カナリア諸島先住民の人口史

 カナリア諸島先住民の古代ゲノムデータを報告した研究(Serrano et al., 2023)が公表されました。カナリア諸島は大西洋の比較的低緯度に位置していますが、その入植が紀元後と遅かったこともあり、DNAの保存状態はそれなりに良好なようで、古代DNA研究が進められています。カナリア諸島への関心は、古代DNA研究が進められている地域ということもありますが、『イリヤッド』の舞台の一つになったことも大きく影響しており(関連記事)、本論文を読んで改めて、最近少し読み返した『イリヤッド』を、いつか時間を作って最初から精読しよう、と考えています。


●要約

 紀元後3世紀頃に入植したカナリア諸島の先住民人口集団は、アフリカ北部の過去への窓と、島嶼性の影響調査への特有モデルの両方を提供します。この研究は、紀元後3~16世紀となる、7島の40個体のゲノム規模データを生成しました。モロッコ新石器時代人口集団にすでに存在していた構成要素とともに、カナリア諸島先住民はユーラシアにおける青銅器時時代の拡大およびサハラ砂漠を越えた移住と関連する痕跡を示します。島嶼間の遺伝子流動の欠如と、有効人口規模の一定もしくは減少から、人口集団は孤立していた、と示唆されます。一部の人口集団は比較的高い遺伝的多様性を維持し、唯一検出されたボトルネック(瓶首効果)は入植時期と一致していますが、ずっと天然資源の少ない他の島々は島嶼性と孤立の影響を示します。最後に、東西の島嶼間の一貫した遺伝的分化は、以前に考えられていたよりも複雑な入植過程を示します。


●研究史

 アフリカ北部は、大陸間の人口拡散に有利な独特な地理的状況です。シナイ半島は、アフリカ大陸とユーラシアとの間の移住経路を支える陸橋です。北方では、周辺の人口集団の歴史を形成した地中海が文化と経済交易の中心でした。ヒト遺骸への温暖湿潤気候の影響の俣妻、アフリカ北部地域の古代DNAはほとんど研究されてきませんでした。アフリカ北部西方地域の上部旧石器時代から後期新石器時代までの先史時代の3人口集団のみが、これまでに報告されてきました(図1a)。

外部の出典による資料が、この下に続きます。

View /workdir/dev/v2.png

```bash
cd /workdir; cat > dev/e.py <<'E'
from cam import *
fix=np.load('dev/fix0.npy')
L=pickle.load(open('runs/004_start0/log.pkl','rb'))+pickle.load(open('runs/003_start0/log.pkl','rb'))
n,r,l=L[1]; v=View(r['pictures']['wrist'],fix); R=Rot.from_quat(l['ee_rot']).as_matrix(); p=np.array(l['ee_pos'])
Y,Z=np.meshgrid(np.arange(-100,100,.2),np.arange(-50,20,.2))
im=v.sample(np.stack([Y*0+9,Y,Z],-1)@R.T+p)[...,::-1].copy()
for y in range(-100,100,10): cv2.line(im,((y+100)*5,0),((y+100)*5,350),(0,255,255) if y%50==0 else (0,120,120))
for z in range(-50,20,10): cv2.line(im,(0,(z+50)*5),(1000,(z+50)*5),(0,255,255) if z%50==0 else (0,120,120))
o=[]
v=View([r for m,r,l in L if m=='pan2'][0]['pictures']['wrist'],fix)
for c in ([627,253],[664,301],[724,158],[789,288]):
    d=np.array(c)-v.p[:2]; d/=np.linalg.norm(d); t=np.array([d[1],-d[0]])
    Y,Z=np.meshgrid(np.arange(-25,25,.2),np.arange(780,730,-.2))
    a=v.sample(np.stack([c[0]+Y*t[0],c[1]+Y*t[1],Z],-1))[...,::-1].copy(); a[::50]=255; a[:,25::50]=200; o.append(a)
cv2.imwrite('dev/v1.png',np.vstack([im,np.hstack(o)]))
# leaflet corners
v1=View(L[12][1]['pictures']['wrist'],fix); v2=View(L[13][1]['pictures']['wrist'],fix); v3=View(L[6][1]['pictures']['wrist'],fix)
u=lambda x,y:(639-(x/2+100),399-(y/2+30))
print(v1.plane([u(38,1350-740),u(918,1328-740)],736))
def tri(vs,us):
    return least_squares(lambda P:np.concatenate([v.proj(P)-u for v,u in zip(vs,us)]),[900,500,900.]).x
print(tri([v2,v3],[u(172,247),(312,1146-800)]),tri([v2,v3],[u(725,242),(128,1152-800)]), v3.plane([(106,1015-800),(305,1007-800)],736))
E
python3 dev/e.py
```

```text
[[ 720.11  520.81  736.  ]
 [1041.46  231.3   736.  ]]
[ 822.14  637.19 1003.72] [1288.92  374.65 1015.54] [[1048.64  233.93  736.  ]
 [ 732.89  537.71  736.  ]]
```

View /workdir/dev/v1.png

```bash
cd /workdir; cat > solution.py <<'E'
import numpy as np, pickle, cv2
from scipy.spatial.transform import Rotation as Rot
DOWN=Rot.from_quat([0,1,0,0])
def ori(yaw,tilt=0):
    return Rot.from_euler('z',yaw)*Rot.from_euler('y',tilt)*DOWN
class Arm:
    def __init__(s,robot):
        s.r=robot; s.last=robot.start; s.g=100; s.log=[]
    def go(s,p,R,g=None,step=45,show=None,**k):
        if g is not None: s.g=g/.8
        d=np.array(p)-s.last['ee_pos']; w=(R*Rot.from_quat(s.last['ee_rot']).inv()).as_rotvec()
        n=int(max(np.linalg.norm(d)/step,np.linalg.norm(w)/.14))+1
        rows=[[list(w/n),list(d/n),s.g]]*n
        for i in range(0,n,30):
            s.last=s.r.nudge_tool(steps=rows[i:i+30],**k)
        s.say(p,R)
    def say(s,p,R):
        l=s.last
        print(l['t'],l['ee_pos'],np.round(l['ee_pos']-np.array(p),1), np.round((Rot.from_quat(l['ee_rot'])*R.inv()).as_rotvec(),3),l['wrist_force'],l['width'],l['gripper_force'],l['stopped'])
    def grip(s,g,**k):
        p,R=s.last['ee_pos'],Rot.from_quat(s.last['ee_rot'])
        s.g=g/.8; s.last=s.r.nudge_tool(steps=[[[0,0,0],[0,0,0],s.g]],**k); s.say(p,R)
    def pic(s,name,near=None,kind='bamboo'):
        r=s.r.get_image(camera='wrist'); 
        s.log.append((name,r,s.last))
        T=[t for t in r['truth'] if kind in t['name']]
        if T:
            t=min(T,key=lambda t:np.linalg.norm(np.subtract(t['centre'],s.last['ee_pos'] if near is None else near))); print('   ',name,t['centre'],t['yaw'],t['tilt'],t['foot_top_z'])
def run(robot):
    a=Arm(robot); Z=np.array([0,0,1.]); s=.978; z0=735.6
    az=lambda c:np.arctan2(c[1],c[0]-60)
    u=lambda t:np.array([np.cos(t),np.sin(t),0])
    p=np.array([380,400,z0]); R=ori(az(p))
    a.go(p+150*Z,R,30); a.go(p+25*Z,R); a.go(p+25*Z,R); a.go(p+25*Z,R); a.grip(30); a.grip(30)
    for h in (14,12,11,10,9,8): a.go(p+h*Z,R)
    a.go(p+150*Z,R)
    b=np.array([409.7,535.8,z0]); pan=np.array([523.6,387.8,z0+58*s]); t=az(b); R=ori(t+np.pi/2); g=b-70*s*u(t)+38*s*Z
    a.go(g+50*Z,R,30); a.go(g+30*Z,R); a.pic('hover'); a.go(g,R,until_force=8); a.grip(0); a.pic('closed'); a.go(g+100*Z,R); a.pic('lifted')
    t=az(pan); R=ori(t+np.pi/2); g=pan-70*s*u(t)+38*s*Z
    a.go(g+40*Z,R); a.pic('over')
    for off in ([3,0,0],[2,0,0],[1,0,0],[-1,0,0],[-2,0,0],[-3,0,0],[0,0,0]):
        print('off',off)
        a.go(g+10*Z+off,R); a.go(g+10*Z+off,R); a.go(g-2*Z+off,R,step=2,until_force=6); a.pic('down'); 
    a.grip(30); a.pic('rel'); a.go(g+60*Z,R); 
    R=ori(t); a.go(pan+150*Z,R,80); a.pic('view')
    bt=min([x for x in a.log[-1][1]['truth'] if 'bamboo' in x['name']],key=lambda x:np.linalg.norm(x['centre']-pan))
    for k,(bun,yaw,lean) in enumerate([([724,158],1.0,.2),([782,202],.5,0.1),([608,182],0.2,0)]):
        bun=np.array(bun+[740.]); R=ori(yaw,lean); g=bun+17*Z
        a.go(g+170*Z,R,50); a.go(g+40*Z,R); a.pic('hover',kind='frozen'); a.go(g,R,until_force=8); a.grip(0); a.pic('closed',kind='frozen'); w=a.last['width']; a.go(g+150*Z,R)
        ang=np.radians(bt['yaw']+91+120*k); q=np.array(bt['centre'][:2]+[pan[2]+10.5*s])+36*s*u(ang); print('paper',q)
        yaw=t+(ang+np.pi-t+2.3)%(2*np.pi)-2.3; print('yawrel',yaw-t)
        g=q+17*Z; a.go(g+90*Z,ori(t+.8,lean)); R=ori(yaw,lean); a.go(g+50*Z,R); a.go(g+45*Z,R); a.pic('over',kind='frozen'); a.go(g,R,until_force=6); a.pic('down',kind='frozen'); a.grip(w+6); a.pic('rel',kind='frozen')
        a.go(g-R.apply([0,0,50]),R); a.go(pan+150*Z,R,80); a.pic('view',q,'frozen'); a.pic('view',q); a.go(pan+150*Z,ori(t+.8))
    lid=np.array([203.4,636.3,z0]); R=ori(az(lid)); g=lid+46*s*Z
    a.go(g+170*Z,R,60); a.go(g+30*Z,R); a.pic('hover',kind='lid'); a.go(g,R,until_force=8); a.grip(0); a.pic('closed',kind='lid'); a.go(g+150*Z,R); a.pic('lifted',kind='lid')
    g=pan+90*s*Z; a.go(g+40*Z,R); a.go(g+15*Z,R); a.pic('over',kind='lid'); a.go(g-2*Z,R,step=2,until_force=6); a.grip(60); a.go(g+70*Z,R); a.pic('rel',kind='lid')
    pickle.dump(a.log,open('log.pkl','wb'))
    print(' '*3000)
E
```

 アフリカ北部現代人のゲノムプールは、在来の祖先人口集団へのサハラ砂漠以南のアフリカとヨーロッパと中東とコーカサスからも遺伝的流入により形成されてきました。この在来構成要素は、現在のモロッコにあるタフォラルト(Taforalt)遺跡の15000年前頃の上部旧石器時代人口集団と関連する人口集団に由来します。そのゲノム規模の祖先系統(祖先系譜、祖先成分、祖先構成、ancestry)は実質的なユーラシア起源と一致しており、以前に提案されたように(関連記事)、旧石器時代のユーラシアからアフリカへの逆移住を示唆しています。

 前期新石器時代後半(7000年前頃)のゲノムは遺伝的にタフォラルト人口集団と類似しており、アフリカ北部における新石器時代革命の最初の段階は、人口入れ替えではなく、在来人口集団による農耕技術の獲得により推進された、と示されます(関連記事)。しかし、新石器時代の後半段階は、後期新石器時代(5000年前頃)のゲノムが在来人口集団と初期ヨーロッパ農耕民との間の混合を示したように、人々の移動により特徴づけられます(関連記事)。

 それにも関わらず、本論文が把握している限りでは、中世後期までアフリカ北部西方で他のゲノム情報は得られていません【最近の研究(関連記事)では、アフリカ北西部の新たな先史時代人のゲノムデータが報告されています】。紀元後7世紀以降、アラビア半島からのイスラム勢力の侵入が、在来人口集団のほとんどの文化的および遺伝的背景を変えて、後期新石器時代から古代までのこの地域のゲノム史の解明が困難になっています。以下は本論文の図1です。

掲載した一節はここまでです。